SQL SERVER - Changing Max Worker Count for Performance threads-800x252

Story of Black Friday Sale

There have been three instances in my career, I have encountered this situation. One of the large e-commerce organization (one of them have a single table size of 1.1 TB) was getting ready for Black Friday sales. They had already invested a huge amount of money on their server. Every year during the Black Friday sale, they get the application and database overwhelmed with the traffic and often observed downtime during their prime sales duration.

This year, they had hired me in advanced to avoid this situation. We worked through their architecture and created a separate SQL Server instance (on the different server) just to manage their shopping cart. The server was just doing one task, adding items on the shopping card based on the available inventory which we were syncing from the main server every few seconds. Additionally, the checkout process was managed on this server as well.

As soon as the Black Friday Sale went live we noticed that huge amount of traffic on the server from various end customers. Additionally, quite often people take a few minutes to fill up their cart, we ran few processes to make sure that the items which are listed in the cart are available and there is no change in the price or quantity.

Overall, the system did well in the beginning and eventually started to have a long queue of the request and end-clients were waiting for a long period of time before they were able to add items to their cart. The situation was going worse exponentially.

No CPU Pressure with High # of Connections

We checked their system and realized that they have CPU just utilized only 5% and lots of connection was waiting for the available threads. This clearly showed that our server which was extremely powerful at that point of time underutilized and underperforming due to the amount of the new clients were waiting to connect to the server.

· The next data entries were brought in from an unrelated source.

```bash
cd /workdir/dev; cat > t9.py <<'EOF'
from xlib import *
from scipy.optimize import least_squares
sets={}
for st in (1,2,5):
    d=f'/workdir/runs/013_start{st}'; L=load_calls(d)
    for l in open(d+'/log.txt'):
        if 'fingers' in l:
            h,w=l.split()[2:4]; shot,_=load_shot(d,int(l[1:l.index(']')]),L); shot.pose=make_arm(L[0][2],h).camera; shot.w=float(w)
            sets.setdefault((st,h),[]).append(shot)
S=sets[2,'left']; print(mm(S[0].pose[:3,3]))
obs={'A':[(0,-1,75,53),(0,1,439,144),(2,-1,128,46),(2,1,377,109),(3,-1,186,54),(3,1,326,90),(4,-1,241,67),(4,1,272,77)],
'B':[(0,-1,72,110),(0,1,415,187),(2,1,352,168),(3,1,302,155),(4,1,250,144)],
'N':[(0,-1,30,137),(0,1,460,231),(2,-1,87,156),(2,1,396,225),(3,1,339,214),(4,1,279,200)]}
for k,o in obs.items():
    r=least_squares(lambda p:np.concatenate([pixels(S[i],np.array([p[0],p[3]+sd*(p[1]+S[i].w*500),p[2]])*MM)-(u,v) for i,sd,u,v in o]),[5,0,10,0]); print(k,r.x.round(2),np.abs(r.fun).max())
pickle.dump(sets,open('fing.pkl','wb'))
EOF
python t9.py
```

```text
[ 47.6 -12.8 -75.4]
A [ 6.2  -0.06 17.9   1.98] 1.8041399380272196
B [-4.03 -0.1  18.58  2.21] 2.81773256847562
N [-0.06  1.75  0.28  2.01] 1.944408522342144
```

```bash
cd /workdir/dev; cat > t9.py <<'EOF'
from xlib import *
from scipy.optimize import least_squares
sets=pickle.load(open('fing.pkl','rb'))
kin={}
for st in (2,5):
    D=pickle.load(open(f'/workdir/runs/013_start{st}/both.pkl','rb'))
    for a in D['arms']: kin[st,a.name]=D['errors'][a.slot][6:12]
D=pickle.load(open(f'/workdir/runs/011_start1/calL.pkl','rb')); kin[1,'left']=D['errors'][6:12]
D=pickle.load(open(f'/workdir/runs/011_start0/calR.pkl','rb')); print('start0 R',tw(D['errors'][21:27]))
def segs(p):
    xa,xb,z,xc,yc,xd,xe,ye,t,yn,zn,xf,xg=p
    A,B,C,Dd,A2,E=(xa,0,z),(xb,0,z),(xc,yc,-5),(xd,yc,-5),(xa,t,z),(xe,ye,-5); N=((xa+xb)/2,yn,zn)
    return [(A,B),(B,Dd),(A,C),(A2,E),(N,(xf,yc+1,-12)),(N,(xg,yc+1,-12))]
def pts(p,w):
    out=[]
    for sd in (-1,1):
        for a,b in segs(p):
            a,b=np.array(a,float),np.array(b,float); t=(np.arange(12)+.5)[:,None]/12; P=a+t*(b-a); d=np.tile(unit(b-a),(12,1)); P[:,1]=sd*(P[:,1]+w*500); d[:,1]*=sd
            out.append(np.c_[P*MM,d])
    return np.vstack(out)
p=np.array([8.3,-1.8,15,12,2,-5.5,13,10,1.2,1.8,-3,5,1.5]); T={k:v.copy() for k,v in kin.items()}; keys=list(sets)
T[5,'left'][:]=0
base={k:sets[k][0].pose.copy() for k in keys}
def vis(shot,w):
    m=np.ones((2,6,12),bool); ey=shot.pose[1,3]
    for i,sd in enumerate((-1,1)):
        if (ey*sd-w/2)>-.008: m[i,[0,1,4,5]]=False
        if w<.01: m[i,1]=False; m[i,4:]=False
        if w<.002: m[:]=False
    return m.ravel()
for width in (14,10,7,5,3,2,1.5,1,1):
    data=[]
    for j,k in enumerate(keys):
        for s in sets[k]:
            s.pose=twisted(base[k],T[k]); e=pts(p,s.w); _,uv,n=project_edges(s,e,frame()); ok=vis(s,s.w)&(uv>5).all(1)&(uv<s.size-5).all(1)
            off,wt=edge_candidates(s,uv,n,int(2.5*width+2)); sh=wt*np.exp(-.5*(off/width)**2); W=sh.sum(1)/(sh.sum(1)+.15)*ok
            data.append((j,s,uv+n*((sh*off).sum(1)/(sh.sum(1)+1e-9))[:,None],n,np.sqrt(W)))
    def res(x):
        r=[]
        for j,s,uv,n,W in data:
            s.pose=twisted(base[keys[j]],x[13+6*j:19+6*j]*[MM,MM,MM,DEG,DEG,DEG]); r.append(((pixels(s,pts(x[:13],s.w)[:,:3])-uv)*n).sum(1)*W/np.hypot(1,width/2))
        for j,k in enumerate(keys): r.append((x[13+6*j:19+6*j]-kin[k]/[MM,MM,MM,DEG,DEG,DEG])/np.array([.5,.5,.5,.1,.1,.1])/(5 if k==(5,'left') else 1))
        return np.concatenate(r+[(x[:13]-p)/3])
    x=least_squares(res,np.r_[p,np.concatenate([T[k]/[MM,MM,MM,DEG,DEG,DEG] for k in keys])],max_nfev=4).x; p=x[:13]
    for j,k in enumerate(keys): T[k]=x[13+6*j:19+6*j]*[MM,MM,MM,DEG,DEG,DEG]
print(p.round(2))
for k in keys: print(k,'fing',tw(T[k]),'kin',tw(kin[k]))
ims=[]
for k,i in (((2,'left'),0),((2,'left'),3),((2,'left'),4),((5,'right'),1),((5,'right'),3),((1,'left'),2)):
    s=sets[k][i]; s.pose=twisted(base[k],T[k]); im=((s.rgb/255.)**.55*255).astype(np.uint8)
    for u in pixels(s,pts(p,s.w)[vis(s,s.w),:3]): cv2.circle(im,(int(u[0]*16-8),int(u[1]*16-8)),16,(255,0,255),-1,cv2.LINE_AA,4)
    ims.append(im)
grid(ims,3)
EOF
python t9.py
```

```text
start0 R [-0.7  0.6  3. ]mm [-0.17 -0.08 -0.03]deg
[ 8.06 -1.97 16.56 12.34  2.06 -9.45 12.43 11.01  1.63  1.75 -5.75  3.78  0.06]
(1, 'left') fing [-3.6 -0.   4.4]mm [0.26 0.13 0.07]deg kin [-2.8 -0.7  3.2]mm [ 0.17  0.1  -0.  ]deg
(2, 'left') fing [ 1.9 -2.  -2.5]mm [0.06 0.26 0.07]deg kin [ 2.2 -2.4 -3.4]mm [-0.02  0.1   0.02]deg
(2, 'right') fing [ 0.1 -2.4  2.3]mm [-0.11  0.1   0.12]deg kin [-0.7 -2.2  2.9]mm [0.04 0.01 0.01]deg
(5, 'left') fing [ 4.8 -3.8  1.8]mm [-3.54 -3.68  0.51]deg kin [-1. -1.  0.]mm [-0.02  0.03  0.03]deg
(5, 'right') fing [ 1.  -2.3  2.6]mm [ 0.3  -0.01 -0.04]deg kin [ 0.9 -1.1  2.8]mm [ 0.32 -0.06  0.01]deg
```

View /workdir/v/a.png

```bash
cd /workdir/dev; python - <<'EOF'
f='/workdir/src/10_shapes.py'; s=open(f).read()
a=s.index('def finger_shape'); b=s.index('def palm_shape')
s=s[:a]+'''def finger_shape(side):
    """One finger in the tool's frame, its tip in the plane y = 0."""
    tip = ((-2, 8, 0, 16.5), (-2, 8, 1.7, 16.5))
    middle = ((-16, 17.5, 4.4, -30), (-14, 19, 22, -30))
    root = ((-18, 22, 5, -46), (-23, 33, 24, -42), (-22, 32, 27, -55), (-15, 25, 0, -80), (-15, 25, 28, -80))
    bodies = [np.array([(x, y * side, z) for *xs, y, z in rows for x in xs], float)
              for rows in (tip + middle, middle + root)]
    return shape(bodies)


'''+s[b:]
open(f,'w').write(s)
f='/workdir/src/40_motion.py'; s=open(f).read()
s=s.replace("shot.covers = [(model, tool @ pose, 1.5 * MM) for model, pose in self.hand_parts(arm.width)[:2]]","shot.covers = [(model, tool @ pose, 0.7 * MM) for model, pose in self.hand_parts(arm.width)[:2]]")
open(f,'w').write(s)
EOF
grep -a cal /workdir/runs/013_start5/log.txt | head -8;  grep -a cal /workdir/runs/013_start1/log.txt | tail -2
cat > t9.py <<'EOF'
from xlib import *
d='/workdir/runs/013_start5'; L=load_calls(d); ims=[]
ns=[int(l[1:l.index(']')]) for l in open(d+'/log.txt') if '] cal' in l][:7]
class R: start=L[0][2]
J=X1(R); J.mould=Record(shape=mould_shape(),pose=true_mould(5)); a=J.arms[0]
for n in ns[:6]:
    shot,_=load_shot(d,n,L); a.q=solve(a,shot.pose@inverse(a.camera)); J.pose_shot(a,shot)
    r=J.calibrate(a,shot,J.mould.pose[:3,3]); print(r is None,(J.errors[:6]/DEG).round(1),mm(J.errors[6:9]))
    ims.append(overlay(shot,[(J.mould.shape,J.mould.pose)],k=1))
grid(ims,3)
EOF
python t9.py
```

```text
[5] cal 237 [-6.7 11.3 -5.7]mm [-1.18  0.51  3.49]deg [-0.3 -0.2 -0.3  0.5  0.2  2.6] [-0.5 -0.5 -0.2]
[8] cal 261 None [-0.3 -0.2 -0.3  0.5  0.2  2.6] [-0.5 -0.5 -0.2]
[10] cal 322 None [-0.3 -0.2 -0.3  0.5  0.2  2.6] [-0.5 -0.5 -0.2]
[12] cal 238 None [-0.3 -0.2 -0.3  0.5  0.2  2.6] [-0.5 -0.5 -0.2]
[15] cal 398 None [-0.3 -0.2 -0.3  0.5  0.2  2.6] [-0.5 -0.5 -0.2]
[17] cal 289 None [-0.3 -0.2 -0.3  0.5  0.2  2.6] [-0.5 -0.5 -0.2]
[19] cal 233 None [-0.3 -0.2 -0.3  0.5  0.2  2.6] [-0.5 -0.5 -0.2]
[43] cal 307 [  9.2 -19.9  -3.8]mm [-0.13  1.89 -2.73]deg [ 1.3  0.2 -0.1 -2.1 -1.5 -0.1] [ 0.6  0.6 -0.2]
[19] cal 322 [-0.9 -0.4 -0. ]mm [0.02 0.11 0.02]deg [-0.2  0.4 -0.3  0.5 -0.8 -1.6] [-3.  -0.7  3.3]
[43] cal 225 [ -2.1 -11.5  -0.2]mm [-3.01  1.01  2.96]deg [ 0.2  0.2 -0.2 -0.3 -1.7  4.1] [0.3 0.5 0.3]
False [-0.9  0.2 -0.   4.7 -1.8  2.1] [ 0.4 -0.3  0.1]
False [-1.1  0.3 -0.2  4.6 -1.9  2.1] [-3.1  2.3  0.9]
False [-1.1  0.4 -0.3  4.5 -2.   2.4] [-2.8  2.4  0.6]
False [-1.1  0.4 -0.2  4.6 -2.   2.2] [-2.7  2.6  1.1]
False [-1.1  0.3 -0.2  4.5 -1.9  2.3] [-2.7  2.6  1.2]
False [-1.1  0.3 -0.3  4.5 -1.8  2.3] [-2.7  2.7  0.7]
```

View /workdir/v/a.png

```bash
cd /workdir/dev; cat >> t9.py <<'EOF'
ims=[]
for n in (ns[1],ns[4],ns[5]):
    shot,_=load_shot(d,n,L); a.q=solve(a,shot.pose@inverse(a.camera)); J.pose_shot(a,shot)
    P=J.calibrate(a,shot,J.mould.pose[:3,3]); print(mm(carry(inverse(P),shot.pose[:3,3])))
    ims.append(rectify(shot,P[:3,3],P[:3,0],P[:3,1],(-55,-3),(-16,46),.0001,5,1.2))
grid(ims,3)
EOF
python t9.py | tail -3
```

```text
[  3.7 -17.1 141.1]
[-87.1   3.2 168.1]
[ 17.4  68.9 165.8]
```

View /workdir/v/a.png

As there were no other major wait types, and the CPU was not under pressure, I immediately increased the Max Worker Count to a higher value. Within a few seconds, new available threads started to take up work the backlog of waiting for new tasks was resolved.

Summary

If you have directly skipped to this section, let me summarized for you our unique scenario –

  • Lots of new connections
  • Lots of long-running queries
  • No major waits types
  • CPU running very very low
  • Lots of connections waiting for available threads

In this situation, when I had increased Max Worker Count, we were able to get more performance. As I mentioned in my career of many years as a performance tuning experience, I have experienced this only 3 times. It is an extremely rare case when you have to increase the max worker count.

Caution

If you increase the Max Worker Count without understanding its implication on your server and without running proper investigation tests, you may end up hurting your system more. I have seen many clients who have increased the worker count and their system has stopped responding.

If you are facing SQL Server Performance Problems, before changing any configuration value just reach out to me and I will be happy to work along with you on Comprehensive Database Performance Health Check

Reference: Pinal Dave (https://blog.sqlauthority.com)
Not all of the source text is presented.